Ms Barter noted that the Department of Justice’s response to a recommendation in the 2020 Office of the Inspector of Custodial Services report on the facility, stated one of its heat mitigation controls was to “retain prisoners at Roebourne who are from and are acclimatised to the local conditions of the region” while “prisoners not from the region are prioritised for transfer”.

“The department has said prisoners in the region are acclimatised to the conditions… they are accepting a lower standard for Aboriginal prisoners and that is not acceptable… and therefore racially discriminatory,” she said. “We also say there is a significant health risk and that those conditions breach international human rights law.”

Western Australia’s Inspector of Custodial Services, Eamon Ryan, told the National Indigenous Times that the last two inspection reports by his office had recommended that the state government “take steps to either air condition the prison or take effective action to mitigate the heat situation”.

“We did a review, before my time, on the thermal conditions in the prison and at times the night temperature was upwards of 30 degrees, pretty intolerable in a concrete and steel room with the door closed and limited air flow, with only a desk fan. That was from 2015.

“We have been concerned about it for some time. It’s not just a comfort thing; it is a genuine health issue and a genuine welfare issue as well.

“In these conditions it does not meet the standard [of humane treatment]. In a modern prison, even in remote areas, the standard would be that there is adequate ventilation and adequate temperature control,” he said.

Ryan said that given the challenges of retrofitting the prison, replacing it with a new better-designed facility designed facility was the alternative.

He said addressing the problem is “not beyond the realms of possibility; it just requires the funding and commitment”.

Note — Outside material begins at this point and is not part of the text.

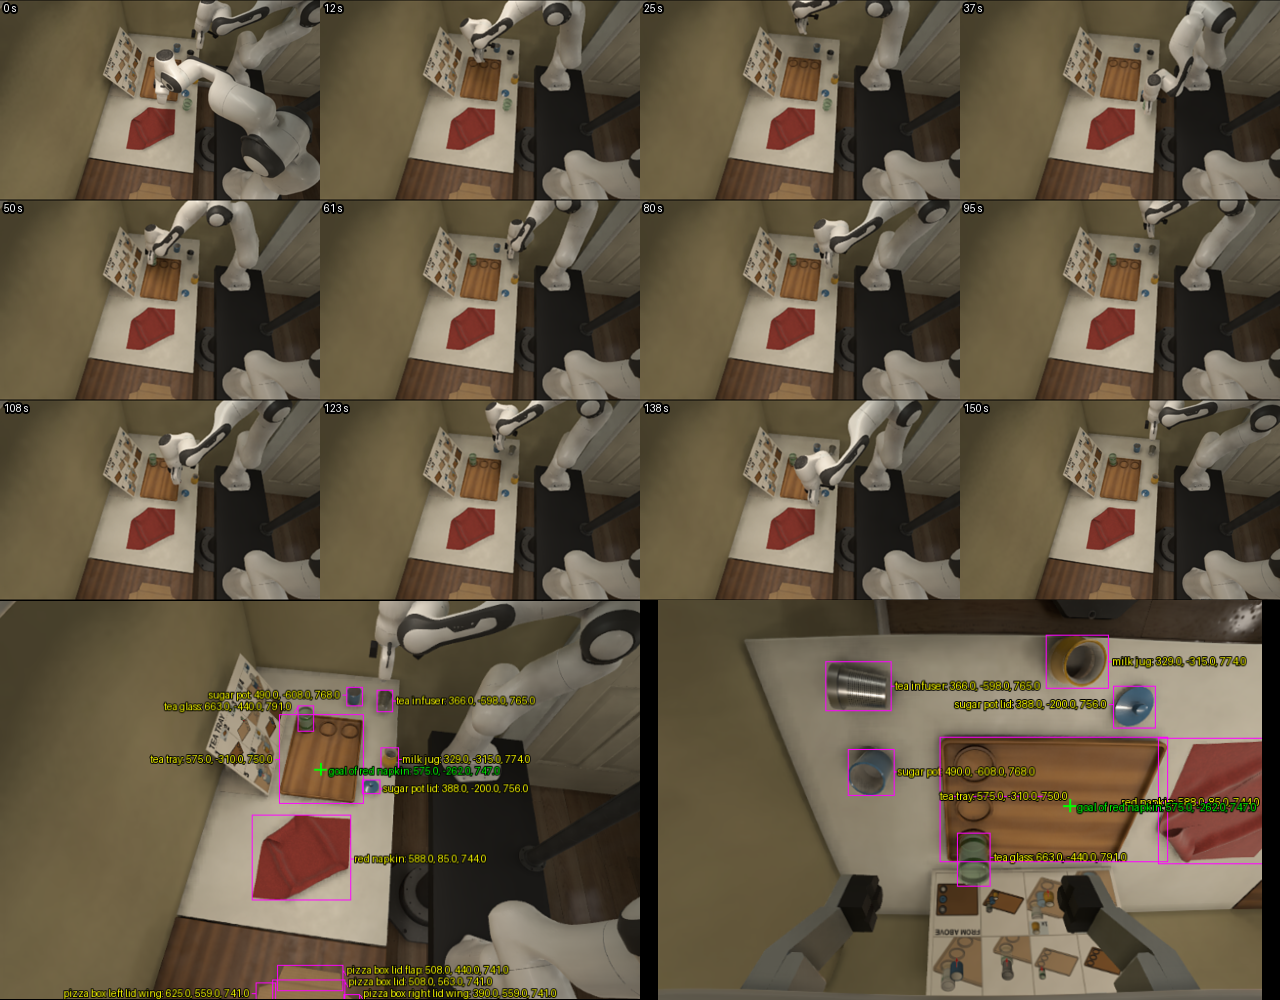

“We are going up for inspection in late March and I have no doubt we will make a similar recommendation. One man told me on my last visit that for two to three months a year they have prickly heat rash,” he said.

Ryan said that while the recent 50.5 degree day drew renewed attention to the issue, “it is unbearably hot in there three months a year”.

“Even at 41 degrees, which happens quite often, it is ridiculously hot. Some might say people from the region are used to it, but I can guarantee you that if two men in the Pilbara are in a house, in that heat, they are not going to go into the smallest room in the house and close the door.

“The reality is Pilbara men, and particularly Aboriginal men, don’t complain, they will tell us ‘It gets really hot in here, but what can we do?’. They just tolerate it – but it’s not good enough,” he said.

Senator for Western Australia Dorinda Cox, a Yamatji-Noongar woman, told the National Indigenous Times that climate change would continue to make conditions in the prison intolerable and a health risk.

“We are continuing to break records in terms of heat waves. We are breaching people’s human rights, and we are not meeting the recommendations of the Royal Commission into Deaths in Custody… You have a minimum standard where you have temperatures in this range whether it is hospital, schools, aged care facilities or prisons,” she said.

A spokesperson from the office of WA’s Minister for Corrective Services told the National Indigenous Times that the Department of Justice “employs a number of effective controls to manage the heat risk across the state”.

“At Roebourne, this includes fans in every cell, air-conditioning in the recreation hall, shade structures in the main areas of the prison, and a flexible routine to adjust to the Pilbara’s heat conditions,” they said.

“The prison ensures all planned recreational activities are closely supervised. There are a number of air-conditioned cells available for prisoners with medical conditions and air-conditioned transition cells for Section 95 prisoners who undertake full-day outdoor physical activities.

“Cell temperatures are monitored throughout the day in Unit 1 and 2. Medical staff are on duty at the prison to ensure the prisoners’ health and safety.”